Sense and Sensitivity: Just hang up on old friend
Dear Harriette: My best friend since childhood (we’re now adults with children) has the annoying habit of talking to other people while on the phone with me. I’m not stating that she must put the world on hold when we talk; however, I often ask whether she is busy when I call. She always says NO, even when I ask, are you sure?
When we talk, either at home or at work, she allows others to interrupt her constantly. I then have to repeat myself over and over because she says that she did not hear what I said.
Her teenage children are the worst. They talk to her as if she’s not even on the phone — and she talks to them as if she’s not on the phone with anyone, either. Help, what should I do about this problem? — Lyn, New York, N.Y.
Dear Lyn: Stop buying into her bad habit. Instead of stewing and continuing to repeat yourself again and again because your friend isn’t paying attention to you, end your conversation when the interruptions become too annoying. Tell her you have to go now. Say goodbye and hang up the phone. Do this every time you’ve had enough of the interruptions and before you become angry.
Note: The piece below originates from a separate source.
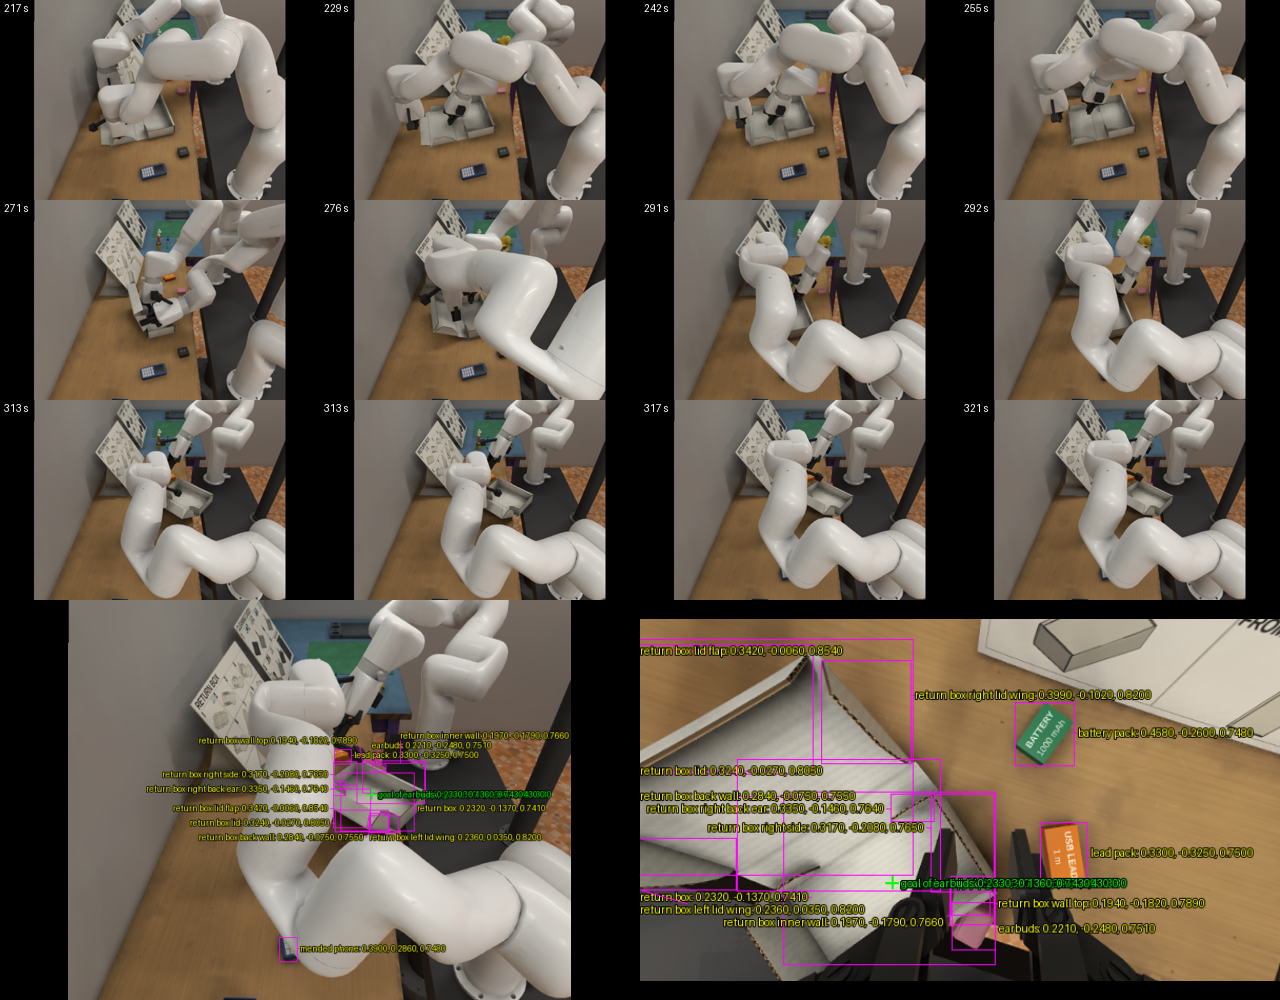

In this way, you can control what you will endure. Your friend will eventually notice the two of you aren’t talking nearly as much. If she misses your company, she will probably reach out to ask what’s wrong. That will be your opportunity to explain that you don’t appreciate the constant interruptions while you two are conversing. Ask her — when she’s listening — to carve out time to talk specifically to you.
For all of us who are phone talkers and multitaskers, good manners make a big difference here. Do your best to say, “Excuse me for a moment while I handle x or y.” Then let the person on the other line know when you’re back with full attention to her or him. If you have to handle the multiple other things, end your call. Pledge to call back when you have more time to devote to that conversation.